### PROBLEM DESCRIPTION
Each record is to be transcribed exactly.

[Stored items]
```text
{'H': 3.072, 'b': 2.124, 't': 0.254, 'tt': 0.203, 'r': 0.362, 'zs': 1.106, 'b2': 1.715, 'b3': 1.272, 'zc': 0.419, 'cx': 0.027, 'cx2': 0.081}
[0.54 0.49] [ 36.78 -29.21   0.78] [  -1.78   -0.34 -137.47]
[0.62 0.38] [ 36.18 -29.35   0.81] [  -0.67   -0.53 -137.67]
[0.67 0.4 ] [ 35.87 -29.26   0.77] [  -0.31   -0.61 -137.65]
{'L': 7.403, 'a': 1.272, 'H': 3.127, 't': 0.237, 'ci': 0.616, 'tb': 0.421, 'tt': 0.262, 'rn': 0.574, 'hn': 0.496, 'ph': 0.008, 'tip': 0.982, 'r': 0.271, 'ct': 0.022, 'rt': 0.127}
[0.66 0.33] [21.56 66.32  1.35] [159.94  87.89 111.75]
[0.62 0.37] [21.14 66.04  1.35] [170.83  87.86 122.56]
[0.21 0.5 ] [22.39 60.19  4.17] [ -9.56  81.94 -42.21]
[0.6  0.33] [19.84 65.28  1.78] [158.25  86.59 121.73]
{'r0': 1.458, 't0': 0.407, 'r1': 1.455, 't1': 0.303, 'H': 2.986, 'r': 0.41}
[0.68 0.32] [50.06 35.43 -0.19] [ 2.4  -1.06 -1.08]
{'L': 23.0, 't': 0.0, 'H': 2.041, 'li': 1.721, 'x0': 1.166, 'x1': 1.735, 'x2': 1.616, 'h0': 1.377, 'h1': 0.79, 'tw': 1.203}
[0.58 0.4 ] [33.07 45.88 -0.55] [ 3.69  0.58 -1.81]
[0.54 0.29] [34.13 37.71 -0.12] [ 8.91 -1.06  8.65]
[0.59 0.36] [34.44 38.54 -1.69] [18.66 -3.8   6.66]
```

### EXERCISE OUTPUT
```text
{'H': 3.072, 'b': 2.124, 't': 0.254, 'tt': 0.203, 'r': 0.362, 'zs': 1.106, 'b2': 1.715, 'b3': 1.272, 'zc': 0.419, 'cx': 0.027, 'cx2': 0.081}
[0.54 0.49] [ 36.78 -29.21   0.78] [  -1.78   -0.34 -137.47]
[0.62 0.38] [ 36.18 -29.35   0.81] [  -0.67   -0.53 -137.67]
[0.67 0.4 ] [ 35.87 -29.26   0.77] [  -0.31   -0.61 -137.65]
{'L': 7.403, 'a': 1.272, 'H': 3.127, 't': 0.237, 'ci': 0.616, 'tb': 0.421, 'tt': 0.262, 'rn': 0.574, 'hn': 0.496, 'ph': 0.008, 'tip': 0.982, 'r': 0.271, 'ct': 0.022, 'rt': 0.127}
[0.66 0.33] [21.56 66.32  1.35] [159.94  87.89 111.75]
[0.62 0.37] [21.14 66.04  1.35] [170.83  87.86 122.56]
[0.21 0.5 ] [22.39 60.19  4.17] [ -9.56  81.94 -42.21]
[0.6  0.33] [19.84 65.28  1.78] [158.25  86.59 121.73]
{'r0': 1.458, 't0': 0.407, 'r1': 1.455, 't1': 0.303, 'H': 2.986, 'r': 0.41}
[0.68 0.32] [50.06 35.43 -0.19] [ 2.4  -1.06 -1.08]
{'L': 23.0, 't': 0.0, 'H': 2.041, 'li': 1.721, 'x0': 1.166, 'x1': 1.735, 'x2': 1.616, 'h0': 1.377, 'h1': 0.79, 'tw': 1.203}
[0.58 0.4 ] [33.07 45.88 -0.55] [ 3.69  0.58 -1.81]
[0.54 0.29] [34.13 37.71 -0.12] [ 8.91 -1.06  8.65]
[0.59 0.36] [34.44 38.54 -1.69] [18.66 -3.8   6.66]
```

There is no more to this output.